According to the relationship between the generating wheel and the workpiece coordinates, following the previous method, the tooth surface Equation (12) and the unit normal vector in the workpiece coordinate system can be obtained through the coordinate transformation matrix as follows:

$${\mathit{r}}_w(u_k,\theta )={\mathit{M}}_{wh}{\mathit{M}}_{hs}{\mathit{M}}_{sm}{\mathit{r}}_m(u_k,\theta )$$

(12)

$${\mathit{n}}_w(u_k,\theta )={\mathit{L}}_{wh}{\mathit{L}}_{hs}{\mathit{L}}_{sm}{\mathit{n}}_m(u_k,\theta )$$

(13)

The coordinate transformation matrix for the unit normal vector, without considering positional changes, is obtained by removing the last row and column. Based on the derived formula for the tooth surface of the spiral bevel gear, the manufacturing parameters of the spiral bevel gear have an impact on the generated gear. In accordance with the manufacturing process of the spiral bevel gear, a series of coordinate transformations are applied to convert the cutter disk’s Equation (11) on the tooth surface into the workpiece coordinate system, thereby obtaining the tooth surface Equation (12) in the workpiece coordinate system. The matrix transformation leading to the obtained expression is represented as follows:

$$\begin{gathered} {\mathit{M}}_{wh}{\mathit{M}}_{hs}{\mathit{M}}_{sm}=\left[\begin{array}{cccc}1& 0& 0& 0\\ 0& \cos \psi & \sin \psi & 0\\ 0& -\sin \psi & \cos \psi & 0\\ 0& 0& 0& 1\end{array}\right]\left[\begin{array}{cccc}\cos {\gamma }_m& 0& \sin {\gamma }_m& -X_p\\ 0& 1& 0& 0\\ -\sin {\gamma }_m& 0& \cos {\gamma }_m& 0\\ 0& 0& 0& 1\end{array}\right]\left[\begin{array}{cccc}1& 0& 0& 0\\ 0& 1& 0& E_m\\ 0& 0& 1& -X_b\\ 0& 0& 0& 1\end{array}\right] \\ {\mathit{L}}_{wh}{\mathit{L}}_{hs}{\mathit{L}}_{sm}=\left[\begin{array}{ccc}1& 0& 0\\ 0& \cos \psi & \sin \psi \\ 0& -\sin \psi & \cos \psi \end{array}\right]\left[\begin{array}{ccc}\cos {\gamma }_m& 0& \sin {\gamma }_m\\ 0& 1& 0\\ -\sin {\gamma }_m& 0& \cos {\gamma }_m\end{array}\right]\left[\begin{array}{ccc}1& 0& 0\\ 0& 1& 0\\ 0& 0& 1\end{array}\right] \end{gathered}$$

Combining Equation (10) with the tooth surface Equation (12), we can obtain the two intersection points, P₁(x₁, y₁, z₁) and P₂ (x₂, y₂, z₂), of the line L with the two tooth surfaces. Using these two intersection points, we can calculate the distance between them, which represents the tooth surface normal gap between the two tooth surfaces:

$$d=\sqrt{{(x_1-x_2)}^2+{(y_1-y_2)}^2+{(z_1-z_2)}^2}$$

(14)

Following the principles outlined above for drawing the spiral bevel gear model, simulate the gear-cutting process during gear drawing, where the gear-cutting tool is illustrated, as shown in Figure 4. Perform coordinate transformations according to Equations (12) and (13) and use the relationships to convert the gear from the gear cutter disk to the gear surface for the cutting process.

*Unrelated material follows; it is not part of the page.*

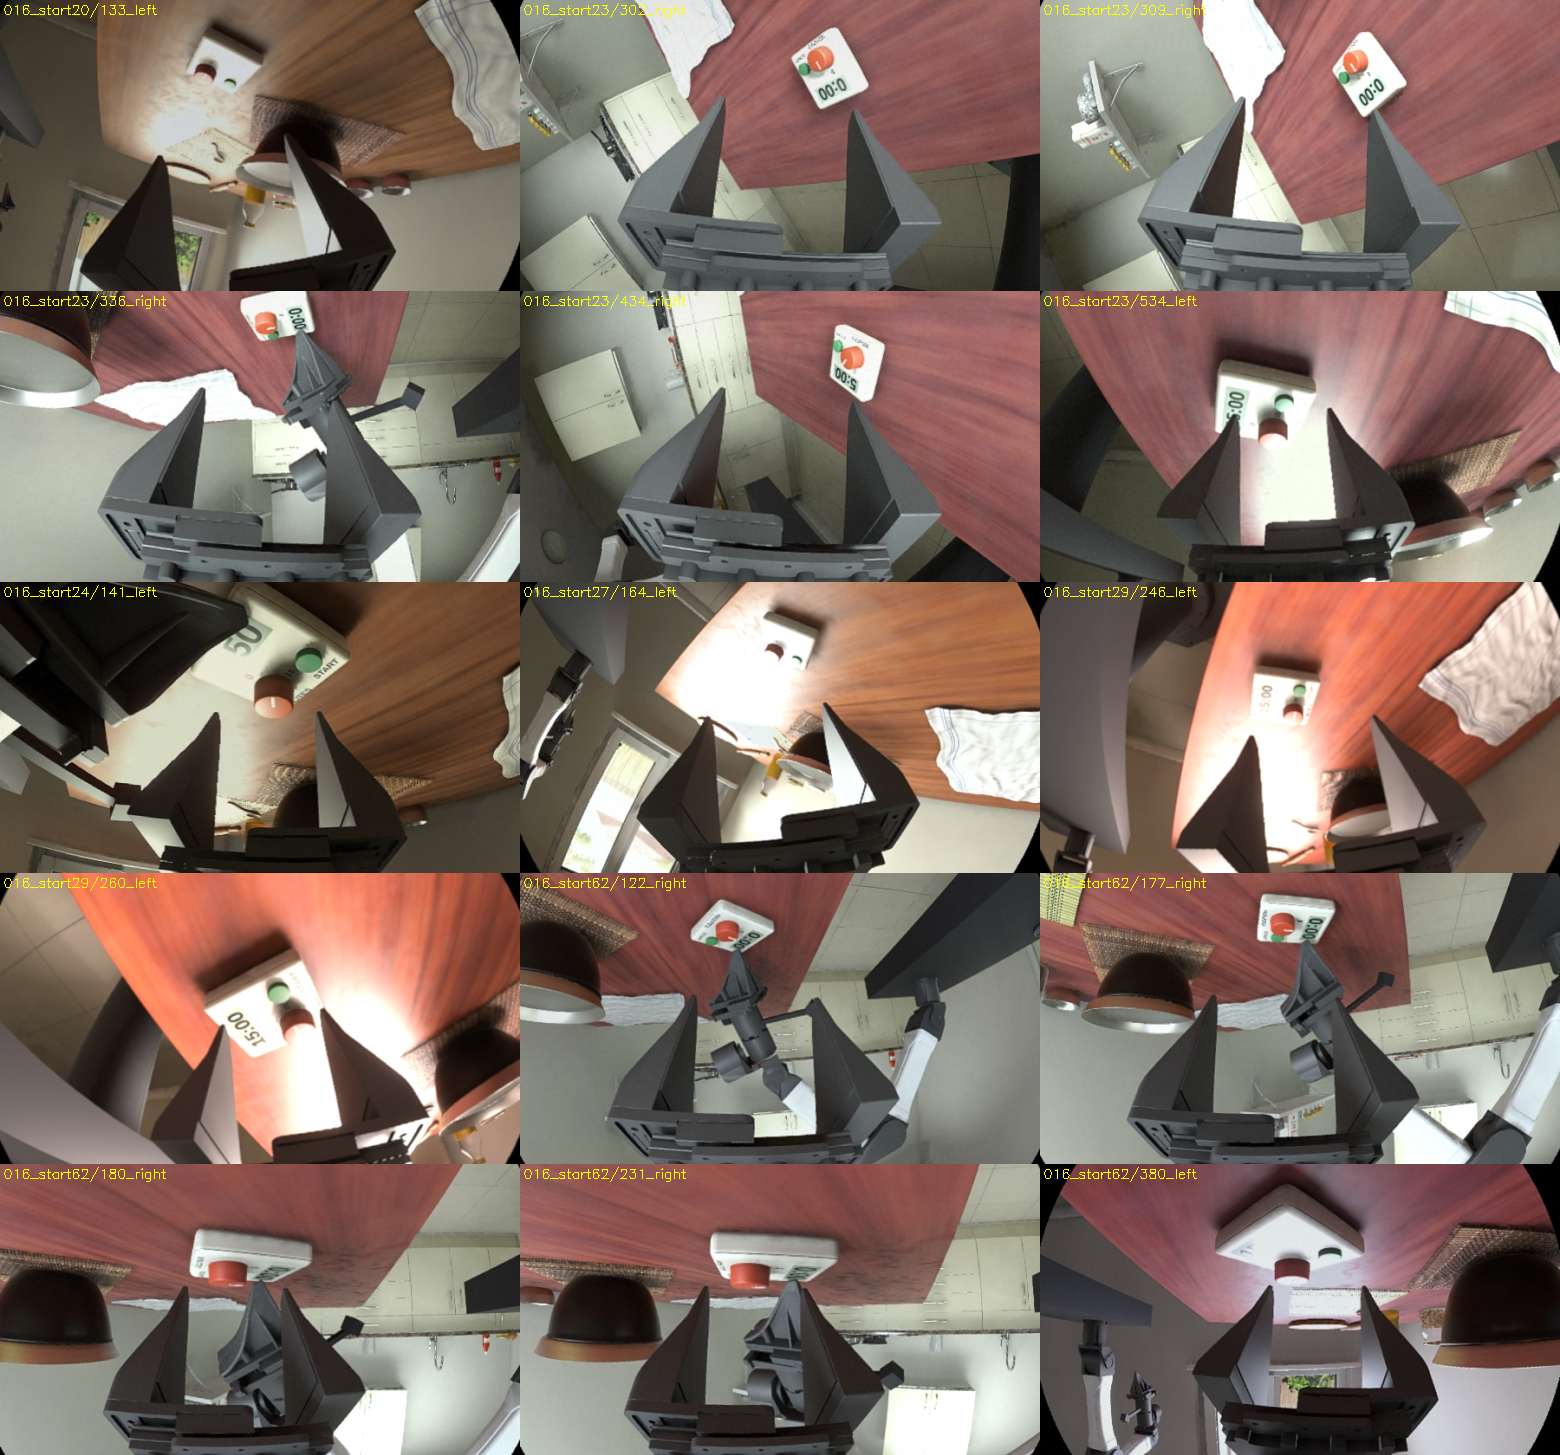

3.3. Loaded Tooth Contact Analysis (LTCA)

Referring to the work of Mu et al. [31], the LTCA method is employed to optimize the formula for solving transmission errors in this approach. The tooth surface gap values obtained from Equation (14) are further utilized for the gear LTCA. The following figure illustrates the contact analysis:

The initial gap between the teeth of the wheel before deformation can be expressed as the following:

$${\mathit{w}}_k=\mathit{\delta }{\prime }_{\mathrm{k}}+{\mathit{d}}_{\mathrm{k}} (k=1,2)$$

(15)

where the initial gap is a collection of initial gaps at each position, and the normal gap and intertooth gap are collections of gaps at each position:

$$\{\begin{array}{l}{\mathit{w}}_k={[w_1,\dots ,w_i\dots ,w_n]}^{\mathrm{T}}\\ {\mathit{d}}_k={[d_1,\dots ,d_i\dots ,d_n]}^{\mathrm{T}}\\ \mathit{\delta }{\prime }_{\mathrm{k}}=\delta {\prime }_{\mathrm{k}}{[1,\dots ,1,\dots 1]}^T\end{array}$$

(16)

where n represents the number of discrete points taken, and d_i is the tooth surface normal gap at the i-th discrete point. As derived from Equation (14), $\delta \prime$_i represents the tooth gap before deformation. This can be obtained from Equation (15).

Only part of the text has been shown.